Leo sighed. Erin rolled her eyes at him again, then hit the green answer button.

“Jamie?” she asked, trying to bite back the nerves in her voice.

“Hey, sorry, I just…” Jamie trailed off and took a deep breath before rushing the rest of her words out. “It felt like it would be easier to explain in person, but since you’re not here, this is the best that I can do.”

Erin listened, her confusion growing by the second, but before she could respond, Jamie jumped back in.

“Ugh. Not that I mean you should be here, like here as in my apartment. Geez, that sounds awful. I just meant that I wanted to tell you in person, but it’s too late to ask you out.” Jamie sped through her thoughts. “Fuck, again, I need to be clear I’m not asking you out. I just—”

Erin smiled as Jamie rambled on, but felt she’d let it go on long enough.

“Jamie, you’re fine. What did you want to tell me?” Silence greeted her on the other end of the line. “Jamie?”

“Sorry, I just… Wow, this is harder than I expected it to be.” Erin could hear the fear and anxiety in Jamie’s usually bright voice. “I moved to Boston because I left my hus—my ex-husband,” she corrected herself. “It’s a long story, but he used to say that I would take my joking too far.”

Erin sat with Jamie’s words for a beat. “If that’s you ‘going too far,’ then I’d say I can handle it.”

Erin heard the slow release of a breath held in too long, before a small voice said, “Really?” Erin nodded, even though she knew Jamie couldn’t see her.

“Yeah, I just don’t really text much.”

Jamie laughed, and the tightness Erin hadn’t realized she felt in her chest released.

“Okay, that explains a lot,” Jamie said through a smile.

Erin felt her cheeks heat again, but instead of shoving the feeling down, she let herself laugh alongside Jamie.

“Okay, I should let you get back to your night,” Jamie said quickly. “Thanks for, um… not hanging up on me.”

Erin smiled. “Anytime.”

Erin ended the call and set her phone on the coffee table, Leo’s head still warm against her leg. The apartment was as quiet as ever, but something in her chest felt lighter than it had in a long time. She glanced down at the faint ink still smudged across her palm and let herself smile.

Ten

Jamie curled up sideways on her couch, phone balanced to her ear, a blanket tangled around her legs. She hadn’t planned on calling her mom tonight, but the fire, the texting, the phone call—it all buzzed too loud in her head to keep to herself.

“I think I embarrassed myself,” she admitted, skipping any kind of hello.

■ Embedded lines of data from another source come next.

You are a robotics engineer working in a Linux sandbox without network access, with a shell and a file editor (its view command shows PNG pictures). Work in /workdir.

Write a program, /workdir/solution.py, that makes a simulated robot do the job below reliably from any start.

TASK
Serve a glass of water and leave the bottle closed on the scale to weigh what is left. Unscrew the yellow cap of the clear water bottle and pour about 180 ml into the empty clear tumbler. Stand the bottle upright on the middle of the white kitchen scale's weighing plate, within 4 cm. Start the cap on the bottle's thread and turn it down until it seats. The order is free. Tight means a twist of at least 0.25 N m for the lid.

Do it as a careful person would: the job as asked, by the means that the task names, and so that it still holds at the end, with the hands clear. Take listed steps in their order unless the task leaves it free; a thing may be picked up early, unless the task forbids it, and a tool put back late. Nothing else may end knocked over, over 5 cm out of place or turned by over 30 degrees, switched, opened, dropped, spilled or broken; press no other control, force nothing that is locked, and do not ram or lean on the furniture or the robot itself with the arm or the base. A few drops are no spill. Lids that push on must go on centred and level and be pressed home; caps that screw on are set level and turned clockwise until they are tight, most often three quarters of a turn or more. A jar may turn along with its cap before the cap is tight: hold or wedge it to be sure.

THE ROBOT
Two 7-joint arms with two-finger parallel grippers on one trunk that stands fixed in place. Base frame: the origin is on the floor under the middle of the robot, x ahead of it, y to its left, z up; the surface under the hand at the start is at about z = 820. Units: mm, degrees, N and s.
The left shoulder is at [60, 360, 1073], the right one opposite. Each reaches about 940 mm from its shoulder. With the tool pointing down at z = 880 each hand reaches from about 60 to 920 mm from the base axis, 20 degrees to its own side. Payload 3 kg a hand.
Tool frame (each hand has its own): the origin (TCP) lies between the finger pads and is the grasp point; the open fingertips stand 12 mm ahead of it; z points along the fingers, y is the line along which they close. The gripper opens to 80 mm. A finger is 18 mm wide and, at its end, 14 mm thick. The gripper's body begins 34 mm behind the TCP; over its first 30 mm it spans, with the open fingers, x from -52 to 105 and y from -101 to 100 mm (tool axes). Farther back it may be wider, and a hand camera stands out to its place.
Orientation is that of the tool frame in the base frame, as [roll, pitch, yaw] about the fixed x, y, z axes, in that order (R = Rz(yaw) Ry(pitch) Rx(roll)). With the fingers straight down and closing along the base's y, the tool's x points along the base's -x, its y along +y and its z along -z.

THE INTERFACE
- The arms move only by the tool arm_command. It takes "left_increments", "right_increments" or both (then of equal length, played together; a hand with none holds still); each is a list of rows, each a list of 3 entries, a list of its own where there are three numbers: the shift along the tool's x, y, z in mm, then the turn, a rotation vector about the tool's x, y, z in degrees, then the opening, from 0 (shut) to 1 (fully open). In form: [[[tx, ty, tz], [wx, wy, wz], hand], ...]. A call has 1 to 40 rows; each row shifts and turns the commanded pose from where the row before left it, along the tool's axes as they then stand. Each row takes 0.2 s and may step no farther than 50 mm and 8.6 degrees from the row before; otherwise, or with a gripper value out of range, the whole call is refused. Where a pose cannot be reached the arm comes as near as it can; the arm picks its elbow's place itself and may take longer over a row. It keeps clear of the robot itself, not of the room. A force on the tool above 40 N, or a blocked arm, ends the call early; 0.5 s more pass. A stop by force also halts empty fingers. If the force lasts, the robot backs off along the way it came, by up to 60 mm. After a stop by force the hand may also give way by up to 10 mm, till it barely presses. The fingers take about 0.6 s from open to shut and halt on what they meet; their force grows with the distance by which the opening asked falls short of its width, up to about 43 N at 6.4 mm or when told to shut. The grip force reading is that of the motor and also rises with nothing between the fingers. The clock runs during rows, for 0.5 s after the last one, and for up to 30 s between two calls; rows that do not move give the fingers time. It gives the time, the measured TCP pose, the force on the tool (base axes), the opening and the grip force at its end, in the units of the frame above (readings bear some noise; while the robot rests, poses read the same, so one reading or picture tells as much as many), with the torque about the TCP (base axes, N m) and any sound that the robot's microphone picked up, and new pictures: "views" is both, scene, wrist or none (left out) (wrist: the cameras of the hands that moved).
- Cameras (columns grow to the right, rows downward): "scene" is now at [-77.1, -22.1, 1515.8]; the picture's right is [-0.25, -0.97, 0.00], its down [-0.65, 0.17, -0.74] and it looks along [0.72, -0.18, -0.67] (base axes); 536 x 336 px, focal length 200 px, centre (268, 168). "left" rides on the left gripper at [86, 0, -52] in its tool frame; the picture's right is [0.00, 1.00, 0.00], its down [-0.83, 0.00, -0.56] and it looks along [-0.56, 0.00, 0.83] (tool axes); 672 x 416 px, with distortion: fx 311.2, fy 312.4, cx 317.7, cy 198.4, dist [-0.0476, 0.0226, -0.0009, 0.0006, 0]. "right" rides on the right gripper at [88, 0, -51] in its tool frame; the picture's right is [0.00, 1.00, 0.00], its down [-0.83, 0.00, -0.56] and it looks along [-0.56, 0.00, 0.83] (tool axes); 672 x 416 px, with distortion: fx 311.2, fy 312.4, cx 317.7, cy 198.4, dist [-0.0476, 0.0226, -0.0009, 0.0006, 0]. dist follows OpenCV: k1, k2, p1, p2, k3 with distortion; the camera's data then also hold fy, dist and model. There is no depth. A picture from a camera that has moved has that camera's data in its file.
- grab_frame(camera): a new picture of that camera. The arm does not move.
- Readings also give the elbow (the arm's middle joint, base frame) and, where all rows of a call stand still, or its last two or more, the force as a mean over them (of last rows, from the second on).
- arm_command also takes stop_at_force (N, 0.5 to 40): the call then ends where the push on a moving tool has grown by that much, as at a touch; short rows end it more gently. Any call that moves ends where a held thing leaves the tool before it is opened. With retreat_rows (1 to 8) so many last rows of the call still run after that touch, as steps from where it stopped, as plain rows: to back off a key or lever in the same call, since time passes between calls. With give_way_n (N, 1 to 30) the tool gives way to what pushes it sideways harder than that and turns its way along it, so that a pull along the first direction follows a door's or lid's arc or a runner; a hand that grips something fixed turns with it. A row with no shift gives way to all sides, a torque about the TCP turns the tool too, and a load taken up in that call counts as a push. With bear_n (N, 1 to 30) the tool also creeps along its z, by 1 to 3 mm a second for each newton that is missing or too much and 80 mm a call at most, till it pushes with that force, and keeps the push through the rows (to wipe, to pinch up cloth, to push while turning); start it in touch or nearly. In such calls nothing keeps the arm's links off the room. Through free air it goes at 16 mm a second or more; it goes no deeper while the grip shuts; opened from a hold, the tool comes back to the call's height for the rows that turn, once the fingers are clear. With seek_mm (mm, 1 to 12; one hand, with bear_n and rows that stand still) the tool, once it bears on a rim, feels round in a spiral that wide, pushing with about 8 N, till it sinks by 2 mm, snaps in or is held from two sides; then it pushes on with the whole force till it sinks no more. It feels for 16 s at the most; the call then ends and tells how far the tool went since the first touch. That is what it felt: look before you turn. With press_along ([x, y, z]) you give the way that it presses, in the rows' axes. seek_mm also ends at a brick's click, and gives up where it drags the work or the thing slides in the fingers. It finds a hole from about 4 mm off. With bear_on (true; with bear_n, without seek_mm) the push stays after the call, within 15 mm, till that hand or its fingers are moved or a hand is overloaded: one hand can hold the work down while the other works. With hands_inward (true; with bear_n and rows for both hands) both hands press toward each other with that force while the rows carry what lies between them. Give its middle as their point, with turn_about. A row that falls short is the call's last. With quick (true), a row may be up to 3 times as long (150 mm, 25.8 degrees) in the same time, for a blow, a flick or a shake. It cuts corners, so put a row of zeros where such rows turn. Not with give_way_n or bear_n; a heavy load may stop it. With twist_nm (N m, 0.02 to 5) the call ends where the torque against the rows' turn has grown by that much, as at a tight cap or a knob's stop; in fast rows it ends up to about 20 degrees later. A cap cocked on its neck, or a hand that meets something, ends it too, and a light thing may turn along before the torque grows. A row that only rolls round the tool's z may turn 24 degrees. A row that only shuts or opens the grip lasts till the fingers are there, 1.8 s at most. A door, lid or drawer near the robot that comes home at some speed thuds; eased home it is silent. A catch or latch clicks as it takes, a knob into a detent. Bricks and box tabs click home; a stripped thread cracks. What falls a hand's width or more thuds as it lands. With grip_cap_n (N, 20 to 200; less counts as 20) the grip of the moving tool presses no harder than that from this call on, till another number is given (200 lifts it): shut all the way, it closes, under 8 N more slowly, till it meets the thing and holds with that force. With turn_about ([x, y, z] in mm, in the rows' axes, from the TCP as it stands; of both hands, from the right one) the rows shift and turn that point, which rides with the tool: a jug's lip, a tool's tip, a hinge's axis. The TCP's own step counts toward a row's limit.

On the other end, her mom chuckled. “Sweetheart, that’s usually how you start your best stories. What happened?”

Jamie pressed her forehead against her knees and groaned. “She called me. Erin. The police PIO I told you about? I panicked and overshared and—ugh, it was a disaster.”

Her mom made a sympathetic noise, the kind that meant she wasn’t buying it. “Did she hang up on you?”

“No…” Jamie admitted reluctantly. “She actually laughed. Like, really laughed. And I think we ended on good terms? But it was still—” She broke off, feeling her cheeks warm just thinking about it.

“Well then,” her mom said lightly, “maybe it wasn’t a disaster after all.”